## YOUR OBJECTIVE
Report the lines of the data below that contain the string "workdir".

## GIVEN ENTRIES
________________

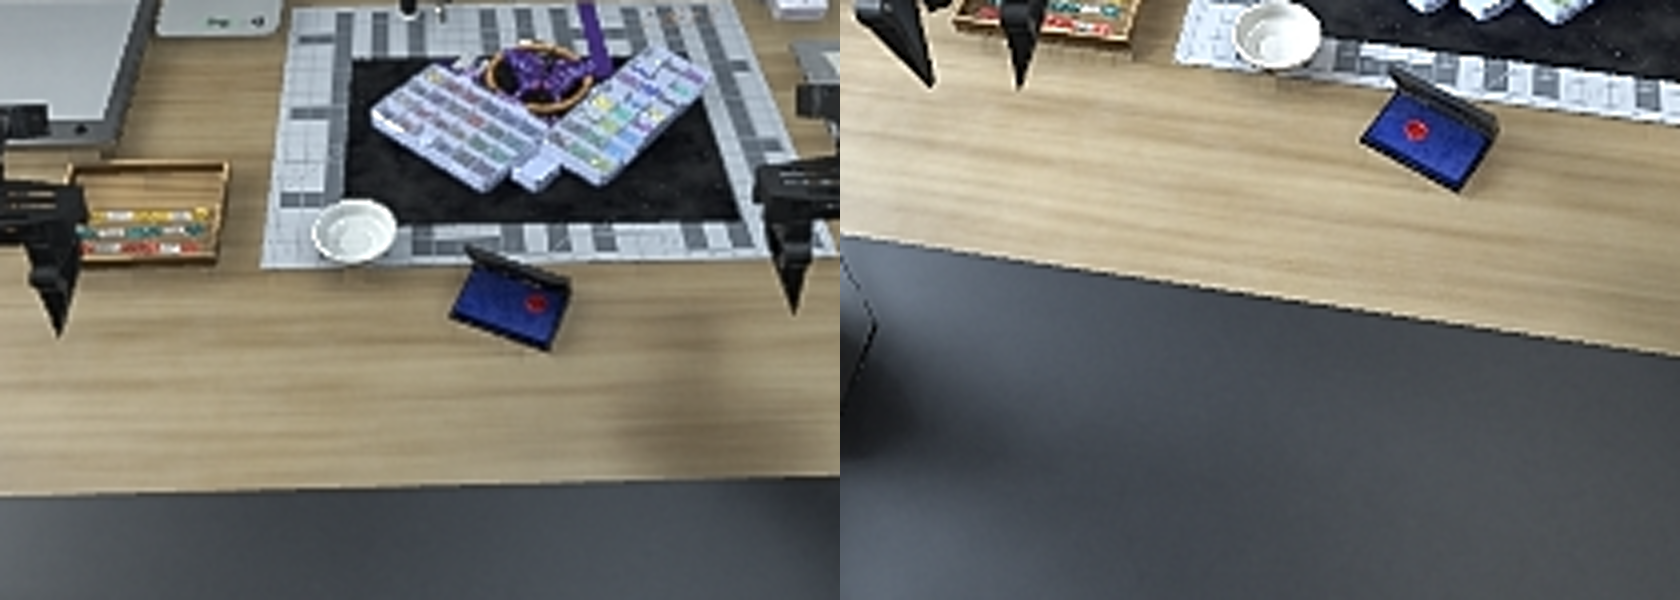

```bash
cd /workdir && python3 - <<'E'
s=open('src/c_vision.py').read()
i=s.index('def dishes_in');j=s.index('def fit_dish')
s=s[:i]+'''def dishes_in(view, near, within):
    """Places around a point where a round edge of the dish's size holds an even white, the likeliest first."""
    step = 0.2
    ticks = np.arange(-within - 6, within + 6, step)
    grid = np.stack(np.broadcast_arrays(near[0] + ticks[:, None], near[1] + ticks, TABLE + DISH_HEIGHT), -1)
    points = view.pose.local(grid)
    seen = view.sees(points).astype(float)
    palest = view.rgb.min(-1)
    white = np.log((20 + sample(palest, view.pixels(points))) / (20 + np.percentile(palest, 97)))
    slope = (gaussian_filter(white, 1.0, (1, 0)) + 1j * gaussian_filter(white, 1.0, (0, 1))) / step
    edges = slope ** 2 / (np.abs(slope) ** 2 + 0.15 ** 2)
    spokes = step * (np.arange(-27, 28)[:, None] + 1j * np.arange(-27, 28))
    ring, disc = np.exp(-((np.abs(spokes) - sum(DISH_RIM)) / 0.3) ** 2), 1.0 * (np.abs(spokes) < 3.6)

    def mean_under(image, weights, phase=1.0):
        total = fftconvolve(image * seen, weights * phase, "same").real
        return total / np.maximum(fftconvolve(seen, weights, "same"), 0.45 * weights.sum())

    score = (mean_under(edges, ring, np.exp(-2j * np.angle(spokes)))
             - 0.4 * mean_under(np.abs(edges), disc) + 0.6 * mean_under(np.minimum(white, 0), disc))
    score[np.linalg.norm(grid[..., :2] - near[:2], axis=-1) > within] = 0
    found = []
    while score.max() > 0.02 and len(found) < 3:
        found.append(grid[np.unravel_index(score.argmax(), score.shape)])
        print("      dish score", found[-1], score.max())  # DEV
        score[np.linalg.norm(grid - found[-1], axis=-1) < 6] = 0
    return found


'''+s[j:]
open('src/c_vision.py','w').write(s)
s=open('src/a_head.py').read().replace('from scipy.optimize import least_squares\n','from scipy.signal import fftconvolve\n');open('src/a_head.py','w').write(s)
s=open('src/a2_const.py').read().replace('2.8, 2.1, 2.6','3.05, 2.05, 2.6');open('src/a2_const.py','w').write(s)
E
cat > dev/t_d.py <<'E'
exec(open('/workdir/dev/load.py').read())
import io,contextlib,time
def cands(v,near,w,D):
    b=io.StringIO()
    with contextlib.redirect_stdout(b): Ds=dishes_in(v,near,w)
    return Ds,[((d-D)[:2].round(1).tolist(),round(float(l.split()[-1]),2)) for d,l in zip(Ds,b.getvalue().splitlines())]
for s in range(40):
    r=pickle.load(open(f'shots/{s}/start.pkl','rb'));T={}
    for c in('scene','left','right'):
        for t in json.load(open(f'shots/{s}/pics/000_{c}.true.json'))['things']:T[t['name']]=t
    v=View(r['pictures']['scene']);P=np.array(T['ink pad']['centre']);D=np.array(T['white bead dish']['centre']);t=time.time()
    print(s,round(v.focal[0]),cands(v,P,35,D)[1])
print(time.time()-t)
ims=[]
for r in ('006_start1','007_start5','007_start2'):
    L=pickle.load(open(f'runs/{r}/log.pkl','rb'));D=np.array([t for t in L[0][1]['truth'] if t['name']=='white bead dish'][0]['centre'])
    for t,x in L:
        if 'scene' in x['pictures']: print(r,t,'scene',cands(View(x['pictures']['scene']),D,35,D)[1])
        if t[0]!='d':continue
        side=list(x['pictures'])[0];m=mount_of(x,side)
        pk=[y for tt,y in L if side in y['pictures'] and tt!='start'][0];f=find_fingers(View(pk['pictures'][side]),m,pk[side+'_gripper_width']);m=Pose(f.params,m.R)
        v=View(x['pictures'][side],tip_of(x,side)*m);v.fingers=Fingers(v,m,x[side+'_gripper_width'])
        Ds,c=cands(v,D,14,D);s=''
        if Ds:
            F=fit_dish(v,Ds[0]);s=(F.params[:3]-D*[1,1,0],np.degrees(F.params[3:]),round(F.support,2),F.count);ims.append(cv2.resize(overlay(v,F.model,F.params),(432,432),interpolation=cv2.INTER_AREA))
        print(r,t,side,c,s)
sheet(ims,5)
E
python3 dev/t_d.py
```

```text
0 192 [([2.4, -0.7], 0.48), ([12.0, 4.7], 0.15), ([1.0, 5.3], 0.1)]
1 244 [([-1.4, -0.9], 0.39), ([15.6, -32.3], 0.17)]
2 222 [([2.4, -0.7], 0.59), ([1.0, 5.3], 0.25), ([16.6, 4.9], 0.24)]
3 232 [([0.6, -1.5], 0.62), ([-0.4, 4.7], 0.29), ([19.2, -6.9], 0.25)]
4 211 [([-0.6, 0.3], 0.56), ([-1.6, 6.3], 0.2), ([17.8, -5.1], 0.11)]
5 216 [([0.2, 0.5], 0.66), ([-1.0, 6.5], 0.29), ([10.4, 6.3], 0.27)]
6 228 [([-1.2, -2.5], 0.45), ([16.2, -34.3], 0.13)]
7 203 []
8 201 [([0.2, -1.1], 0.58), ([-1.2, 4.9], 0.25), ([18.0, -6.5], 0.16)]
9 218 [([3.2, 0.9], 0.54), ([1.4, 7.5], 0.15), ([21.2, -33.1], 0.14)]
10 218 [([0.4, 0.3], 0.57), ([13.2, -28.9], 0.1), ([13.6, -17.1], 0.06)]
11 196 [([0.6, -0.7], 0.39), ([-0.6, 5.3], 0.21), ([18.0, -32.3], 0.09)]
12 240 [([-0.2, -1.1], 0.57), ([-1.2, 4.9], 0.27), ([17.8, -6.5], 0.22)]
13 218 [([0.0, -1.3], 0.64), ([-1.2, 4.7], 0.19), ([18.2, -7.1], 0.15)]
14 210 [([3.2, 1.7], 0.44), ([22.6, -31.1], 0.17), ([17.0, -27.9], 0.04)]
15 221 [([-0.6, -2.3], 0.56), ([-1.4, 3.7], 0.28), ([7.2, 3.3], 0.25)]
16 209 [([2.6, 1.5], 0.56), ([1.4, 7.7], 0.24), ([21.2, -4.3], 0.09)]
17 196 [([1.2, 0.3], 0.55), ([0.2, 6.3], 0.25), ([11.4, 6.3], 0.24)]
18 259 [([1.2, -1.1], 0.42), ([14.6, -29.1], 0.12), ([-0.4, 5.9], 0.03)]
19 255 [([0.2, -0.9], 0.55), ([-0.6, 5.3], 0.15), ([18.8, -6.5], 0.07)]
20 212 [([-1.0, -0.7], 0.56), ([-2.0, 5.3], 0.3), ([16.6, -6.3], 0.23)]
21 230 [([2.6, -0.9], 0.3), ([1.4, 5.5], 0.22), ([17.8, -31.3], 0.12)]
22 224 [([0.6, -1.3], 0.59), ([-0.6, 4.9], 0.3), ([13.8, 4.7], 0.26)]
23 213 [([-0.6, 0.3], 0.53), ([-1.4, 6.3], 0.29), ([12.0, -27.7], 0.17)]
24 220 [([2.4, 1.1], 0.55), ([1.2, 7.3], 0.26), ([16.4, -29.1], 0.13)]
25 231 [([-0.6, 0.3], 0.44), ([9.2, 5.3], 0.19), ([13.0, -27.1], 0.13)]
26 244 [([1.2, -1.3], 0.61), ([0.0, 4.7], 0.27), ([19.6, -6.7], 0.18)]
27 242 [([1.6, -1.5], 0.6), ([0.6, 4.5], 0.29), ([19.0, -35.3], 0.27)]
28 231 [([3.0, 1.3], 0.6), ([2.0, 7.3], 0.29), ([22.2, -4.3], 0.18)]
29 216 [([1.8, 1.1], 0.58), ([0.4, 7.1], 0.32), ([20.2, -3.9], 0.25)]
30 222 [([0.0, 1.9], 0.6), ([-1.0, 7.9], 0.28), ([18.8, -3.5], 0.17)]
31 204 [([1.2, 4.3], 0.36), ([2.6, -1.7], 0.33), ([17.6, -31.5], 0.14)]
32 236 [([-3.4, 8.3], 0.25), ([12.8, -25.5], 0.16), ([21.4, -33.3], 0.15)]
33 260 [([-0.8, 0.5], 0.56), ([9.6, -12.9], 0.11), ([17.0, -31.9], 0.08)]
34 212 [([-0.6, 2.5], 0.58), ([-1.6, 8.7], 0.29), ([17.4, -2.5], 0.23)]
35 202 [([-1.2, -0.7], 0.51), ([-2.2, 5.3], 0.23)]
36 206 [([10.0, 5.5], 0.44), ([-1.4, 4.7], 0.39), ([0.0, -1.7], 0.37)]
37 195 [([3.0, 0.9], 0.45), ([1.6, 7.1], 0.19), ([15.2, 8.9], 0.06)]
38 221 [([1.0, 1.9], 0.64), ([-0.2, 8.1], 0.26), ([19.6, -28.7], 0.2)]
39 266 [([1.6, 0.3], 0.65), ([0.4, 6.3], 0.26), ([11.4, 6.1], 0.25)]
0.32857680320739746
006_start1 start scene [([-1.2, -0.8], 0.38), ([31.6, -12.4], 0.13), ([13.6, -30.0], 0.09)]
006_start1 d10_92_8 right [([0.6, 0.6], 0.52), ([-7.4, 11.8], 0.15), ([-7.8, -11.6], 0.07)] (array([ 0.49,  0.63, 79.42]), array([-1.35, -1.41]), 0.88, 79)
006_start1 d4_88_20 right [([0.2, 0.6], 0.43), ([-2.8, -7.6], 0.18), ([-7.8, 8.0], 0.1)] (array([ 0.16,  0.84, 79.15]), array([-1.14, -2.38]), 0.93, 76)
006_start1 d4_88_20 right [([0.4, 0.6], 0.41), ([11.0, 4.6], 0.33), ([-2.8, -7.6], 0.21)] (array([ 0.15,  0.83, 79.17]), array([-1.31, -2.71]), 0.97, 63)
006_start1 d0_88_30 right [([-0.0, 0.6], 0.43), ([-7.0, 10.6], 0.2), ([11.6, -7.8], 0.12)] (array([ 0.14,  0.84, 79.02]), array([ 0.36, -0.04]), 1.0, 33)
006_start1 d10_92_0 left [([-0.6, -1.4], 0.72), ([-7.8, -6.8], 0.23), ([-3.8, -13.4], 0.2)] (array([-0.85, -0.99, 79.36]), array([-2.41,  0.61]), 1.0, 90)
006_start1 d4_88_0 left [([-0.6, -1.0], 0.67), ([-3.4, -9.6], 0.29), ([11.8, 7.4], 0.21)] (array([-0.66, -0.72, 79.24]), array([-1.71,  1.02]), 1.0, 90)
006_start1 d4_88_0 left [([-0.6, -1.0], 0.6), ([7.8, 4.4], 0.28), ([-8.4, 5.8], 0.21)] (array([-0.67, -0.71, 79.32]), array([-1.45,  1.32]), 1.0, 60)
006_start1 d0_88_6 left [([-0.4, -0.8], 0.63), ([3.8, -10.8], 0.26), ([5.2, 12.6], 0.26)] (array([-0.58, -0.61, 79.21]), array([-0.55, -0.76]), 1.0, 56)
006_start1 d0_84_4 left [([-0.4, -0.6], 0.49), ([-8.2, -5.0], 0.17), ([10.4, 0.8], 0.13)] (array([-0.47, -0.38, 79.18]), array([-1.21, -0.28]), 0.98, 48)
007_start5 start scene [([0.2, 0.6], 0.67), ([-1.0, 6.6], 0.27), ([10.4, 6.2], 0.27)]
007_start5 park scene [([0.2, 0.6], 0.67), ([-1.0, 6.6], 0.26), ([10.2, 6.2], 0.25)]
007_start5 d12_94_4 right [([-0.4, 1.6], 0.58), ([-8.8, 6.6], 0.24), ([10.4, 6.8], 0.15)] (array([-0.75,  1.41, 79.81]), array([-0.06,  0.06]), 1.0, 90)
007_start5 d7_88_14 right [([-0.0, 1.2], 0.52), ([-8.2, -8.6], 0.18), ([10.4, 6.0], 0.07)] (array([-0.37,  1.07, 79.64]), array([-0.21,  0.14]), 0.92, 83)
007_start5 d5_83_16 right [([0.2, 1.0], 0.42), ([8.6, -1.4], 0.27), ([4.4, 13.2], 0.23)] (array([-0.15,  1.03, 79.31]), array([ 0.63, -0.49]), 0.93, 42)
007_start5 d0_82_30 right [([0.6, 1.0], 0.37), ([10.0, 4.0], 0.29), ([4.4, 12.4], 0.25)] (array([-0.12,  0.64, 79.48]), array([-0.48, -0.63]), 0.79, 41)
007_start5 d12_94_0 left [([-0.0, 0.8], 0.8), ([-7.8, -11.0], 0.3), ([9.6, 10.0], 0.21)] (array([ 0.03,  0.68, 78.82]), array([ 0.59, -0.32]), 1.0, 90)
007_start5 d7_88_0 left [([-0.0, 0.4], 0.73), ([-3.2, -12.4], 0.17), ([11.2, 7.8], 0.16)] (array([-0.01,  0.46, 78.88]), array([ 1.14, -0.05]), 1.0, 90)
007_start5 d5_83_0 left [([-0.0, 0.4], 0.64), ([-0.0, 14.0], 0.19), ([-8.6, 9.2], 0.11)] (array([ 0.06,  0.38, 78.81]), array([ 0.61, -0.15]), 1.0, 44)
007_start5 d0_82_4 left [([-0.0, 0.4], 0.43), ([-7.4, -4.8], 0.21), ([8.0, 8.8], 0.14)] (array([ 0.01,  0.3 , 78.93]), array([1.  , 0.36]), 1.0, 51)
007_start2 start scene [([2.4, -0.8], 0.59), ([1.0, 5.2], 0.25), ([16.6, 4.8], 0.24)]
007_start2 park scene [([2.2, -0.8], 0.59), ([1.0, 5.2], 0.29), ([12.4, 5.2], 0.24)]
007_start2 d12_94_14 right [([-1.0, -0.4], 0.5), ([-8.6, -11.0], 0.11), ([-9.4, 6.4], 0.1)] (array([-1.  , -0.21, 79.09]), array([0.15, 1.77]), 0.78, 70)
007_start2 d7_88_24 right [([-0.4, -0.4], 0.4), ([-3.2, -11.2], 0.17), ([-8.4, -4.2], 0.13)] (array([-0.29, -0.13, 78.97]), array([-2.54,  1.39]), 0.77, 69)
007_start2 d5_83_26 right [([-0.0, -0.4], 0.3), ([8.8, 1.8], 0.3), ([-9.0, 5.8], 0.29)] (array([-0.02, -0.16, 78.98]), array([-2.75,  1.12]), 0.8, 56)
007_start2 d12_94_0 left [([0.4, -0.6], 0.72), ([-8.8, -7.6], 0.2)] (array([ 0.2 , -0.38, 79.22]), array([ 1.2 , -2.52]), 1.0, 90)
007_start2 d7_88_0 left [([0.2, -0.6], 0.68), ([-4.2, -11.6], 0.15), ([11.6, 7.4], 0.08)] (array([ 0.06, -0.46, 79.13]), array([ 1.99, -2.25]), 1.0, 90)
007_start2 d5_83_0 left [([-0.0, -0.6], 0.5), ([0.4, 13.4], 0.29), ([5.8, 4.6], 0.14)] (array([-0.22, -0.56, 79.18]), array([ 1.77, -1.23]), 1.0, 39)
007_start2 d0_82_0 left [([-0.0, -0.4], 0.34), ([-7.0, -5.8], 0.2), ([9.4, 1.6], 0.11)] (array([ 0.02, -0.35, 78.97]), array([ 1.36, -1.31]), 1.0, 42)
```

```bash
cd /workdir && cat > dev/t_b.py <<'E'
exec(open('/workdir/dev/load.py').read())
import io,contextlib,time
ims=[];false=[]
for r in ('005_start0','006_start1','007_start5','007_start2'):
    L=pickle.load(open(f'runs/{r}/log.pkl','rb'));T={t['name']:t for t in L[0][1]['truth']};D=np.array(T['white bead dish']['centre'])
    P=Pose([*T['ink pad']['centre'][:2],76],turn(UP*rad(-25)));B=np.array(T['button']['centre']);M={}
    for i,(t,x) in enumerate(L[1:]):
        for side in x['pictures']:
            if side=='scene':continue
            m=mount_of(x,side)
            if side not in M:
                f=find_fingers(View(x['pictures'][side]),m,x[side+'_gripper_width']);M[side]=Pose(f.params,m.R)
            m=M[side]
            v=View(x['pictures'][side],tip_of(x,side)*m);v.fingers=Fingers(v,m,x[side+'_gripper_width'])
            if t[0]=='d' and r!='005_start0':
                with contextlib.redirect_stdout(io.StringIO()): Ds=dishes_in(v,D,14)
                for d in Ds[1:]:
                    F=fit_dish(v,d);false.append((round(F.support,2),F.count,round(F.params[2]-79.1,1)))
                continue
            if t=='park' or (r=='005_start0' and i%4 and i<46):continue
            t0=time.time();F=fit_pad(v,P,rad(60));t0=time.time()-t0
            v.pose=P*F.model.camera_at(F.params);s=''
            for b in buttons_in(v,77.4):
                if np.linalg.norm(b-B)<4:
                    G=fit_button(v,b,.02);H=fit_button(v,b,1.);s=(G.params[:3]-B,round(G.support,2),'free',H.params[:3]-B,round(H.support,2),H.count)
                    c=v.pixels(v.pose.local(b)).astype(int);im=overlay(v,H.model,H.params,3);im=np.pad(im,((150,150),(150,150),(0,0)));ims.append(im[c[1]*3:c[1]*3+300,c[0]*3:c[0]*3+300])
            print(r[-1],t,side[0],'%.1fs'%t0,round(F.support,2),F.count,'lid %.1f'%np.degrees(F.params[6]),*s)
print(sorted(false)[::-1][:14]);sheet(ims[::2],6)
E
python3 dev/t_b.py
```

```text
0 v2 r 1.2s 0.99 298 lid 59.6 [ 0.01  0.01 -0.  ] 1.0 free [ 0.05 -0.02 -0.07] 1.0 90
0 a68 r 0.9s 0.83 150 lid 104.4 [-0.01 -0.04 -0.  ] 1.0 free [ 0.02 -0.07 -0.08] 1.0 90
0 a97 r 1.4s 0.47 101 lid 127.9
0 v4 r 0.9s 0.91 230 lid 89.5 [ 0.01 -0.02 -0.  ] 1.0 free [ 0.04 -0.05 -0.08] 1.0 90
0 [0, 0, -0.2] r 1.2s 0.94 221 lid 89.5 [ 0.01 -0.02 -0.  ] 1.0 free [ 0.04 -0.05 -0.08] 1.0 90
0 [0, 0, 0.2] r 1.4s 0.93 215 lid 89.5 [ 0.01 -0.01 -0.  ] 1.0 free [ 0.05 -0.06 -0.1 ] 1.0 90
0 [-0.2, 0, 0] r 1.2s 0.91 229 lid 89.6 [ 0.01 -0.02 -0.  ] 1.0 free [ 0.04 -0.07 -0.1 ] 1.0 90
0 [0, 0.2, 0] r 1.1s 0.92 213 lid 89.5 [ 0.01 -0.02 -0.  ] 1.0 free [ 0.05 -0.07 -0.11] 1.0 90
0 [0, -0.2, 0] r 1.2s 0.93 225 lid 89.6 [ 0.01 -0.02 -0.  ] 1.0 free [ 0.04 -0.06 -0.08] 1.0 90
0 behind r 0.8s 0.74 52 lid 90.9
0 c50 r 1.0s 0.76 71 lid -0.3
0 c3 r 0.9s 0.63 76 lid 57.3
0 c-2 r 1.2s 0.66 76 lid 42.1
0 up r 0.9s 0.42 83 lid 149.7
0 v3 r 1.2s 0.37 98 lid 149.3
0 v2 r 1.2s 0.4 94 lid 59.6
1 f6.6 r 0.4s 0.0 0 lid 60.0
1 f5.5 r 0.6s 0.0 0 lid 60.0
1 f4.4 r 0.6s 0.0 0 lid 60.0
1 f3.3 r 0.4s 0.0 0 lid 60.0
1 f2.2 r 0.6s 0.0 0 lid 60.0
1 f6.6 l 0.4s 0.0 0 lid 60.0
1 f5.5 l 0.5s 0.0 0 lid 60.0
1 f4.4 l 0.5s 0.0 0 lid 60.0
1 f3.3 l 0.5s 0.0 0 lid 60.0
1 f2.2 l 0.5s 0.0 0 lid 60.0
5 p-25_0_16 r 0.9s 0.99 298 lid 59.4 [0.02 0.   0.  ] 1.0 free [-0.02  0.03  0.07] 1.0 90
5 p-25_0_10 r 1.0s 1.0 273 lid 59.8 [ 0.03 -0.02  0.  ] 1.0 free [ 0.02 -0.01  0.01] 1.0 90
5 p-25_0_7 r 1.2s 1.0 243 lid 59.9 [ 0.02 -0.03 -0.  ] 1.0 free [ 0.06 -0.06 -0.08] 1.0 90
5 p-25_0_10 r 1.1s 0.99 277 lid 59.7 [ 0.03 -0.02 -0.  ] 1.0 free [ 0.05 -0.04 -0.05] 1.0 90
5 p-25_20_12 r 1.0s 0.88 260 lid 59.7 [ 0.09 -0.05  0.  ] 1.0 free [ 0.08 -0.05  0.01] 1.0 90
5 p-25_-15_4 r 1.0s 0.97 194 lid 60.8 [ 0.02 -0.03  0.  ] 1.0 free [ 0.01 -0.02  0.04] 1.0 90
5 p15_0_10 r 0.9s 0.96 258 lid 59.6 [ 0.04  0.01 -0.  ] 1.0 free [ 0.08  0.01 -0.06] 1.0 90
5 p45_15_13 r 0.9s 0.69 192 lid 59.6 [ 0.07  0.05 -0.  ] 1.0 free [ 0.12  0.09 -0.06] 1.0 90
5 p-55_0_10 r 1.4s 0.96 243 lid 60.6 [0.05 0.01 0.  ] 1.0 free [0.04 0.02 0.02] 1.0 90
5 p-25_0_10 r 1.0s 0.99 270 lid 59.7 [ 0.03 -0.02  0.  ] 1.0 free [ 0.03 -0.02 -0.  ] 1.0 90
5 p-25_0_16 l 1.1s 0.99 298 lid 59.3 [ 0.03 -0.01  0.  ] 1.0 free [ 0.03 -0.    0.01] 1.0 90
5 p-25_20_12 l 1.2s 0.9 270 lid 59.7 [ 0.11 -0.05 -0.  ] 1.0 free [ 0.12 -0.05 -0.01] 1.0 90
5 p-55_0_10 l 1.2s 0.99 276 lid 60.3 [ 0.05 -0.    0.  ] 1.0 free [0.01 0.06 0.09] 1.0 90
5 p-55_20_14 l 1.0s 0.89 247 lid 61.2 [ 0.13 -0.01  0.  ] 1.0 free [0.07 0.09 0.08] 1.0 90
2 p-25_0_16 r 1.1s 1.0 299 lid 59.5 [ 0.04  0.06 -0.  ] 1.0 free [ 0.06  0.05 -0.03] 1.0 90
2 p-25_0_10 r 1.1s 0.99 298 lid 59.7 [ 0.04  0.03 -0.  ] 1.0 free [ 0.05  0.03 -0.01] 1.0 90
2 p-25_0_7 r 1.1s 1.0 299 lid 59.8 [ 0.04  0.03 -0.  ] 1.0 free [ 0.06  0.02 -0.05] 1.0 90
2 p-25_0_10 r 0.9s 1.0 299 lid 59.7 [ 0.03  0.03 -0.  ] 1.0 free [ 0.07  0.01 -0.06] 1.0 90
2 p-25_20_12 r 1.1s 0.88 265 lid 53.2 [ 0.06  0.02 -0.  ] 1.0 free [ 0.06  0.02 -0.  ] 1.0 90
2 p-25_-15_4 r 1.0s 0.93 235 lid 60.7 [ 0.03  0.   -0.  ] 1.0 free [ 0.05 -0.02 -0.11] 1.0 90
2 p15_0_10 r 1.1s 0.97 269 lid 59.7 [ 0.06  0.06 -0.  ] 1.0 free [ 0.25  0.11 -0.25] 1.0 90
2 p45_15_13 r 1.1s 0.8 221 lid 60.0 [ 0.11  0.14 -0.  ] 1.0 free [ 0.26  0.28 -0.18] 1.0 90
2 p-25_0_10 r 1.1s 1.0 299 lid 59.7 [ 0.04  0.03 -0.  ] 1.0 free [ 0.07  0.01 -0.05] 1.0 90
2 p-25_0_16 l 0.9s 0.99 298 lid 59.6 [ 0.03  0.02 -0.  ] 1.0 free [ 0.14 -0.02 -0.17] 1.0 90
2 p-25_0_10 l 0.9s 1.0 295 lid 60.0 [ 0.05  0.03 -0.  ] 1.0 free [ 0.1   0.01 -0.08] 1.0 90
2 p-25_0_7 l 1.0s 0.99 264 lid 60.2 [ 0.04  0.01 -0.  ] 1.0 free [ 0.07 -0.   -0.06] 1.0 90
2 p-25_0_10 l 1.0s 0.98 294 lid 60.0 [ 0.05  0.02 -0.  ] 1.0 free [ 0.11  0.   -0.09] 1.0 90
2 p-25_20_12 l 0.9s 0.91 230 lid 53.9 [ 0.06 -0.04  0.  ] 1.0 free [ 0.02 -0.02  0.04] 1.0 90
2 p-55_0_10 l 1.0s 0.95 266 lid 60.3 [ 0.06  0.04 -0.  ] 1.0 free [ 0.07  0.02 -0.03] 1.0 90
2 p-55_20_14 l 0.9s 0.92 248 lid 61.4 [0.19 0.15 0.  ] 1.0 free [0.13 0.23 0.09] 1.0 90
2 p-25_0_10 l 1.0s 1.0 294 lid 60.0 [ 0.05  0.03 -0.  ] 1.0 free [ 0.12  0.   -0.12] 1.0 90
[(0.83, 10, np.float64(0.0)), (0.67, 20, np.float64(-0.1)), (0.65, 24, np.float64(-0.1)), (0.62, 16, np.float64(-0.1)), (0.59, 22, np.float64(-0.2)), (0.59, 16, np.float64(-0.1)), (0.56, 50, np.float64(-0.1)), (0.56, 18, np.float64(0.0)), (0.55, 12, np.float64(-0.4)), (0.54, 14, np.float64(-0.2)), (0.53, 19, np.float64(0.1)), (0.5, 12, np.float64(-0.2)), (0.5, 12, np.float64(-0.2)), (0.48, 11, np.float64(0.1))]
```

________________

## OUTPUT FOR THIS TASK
cd /workdir && python3 - <<'E'
exec(open('/workdir/dev/load.py').read())
cd /workdir && cat > dev/t_b.py <<'E'
exec(open('/workdir/dev/load.py').read())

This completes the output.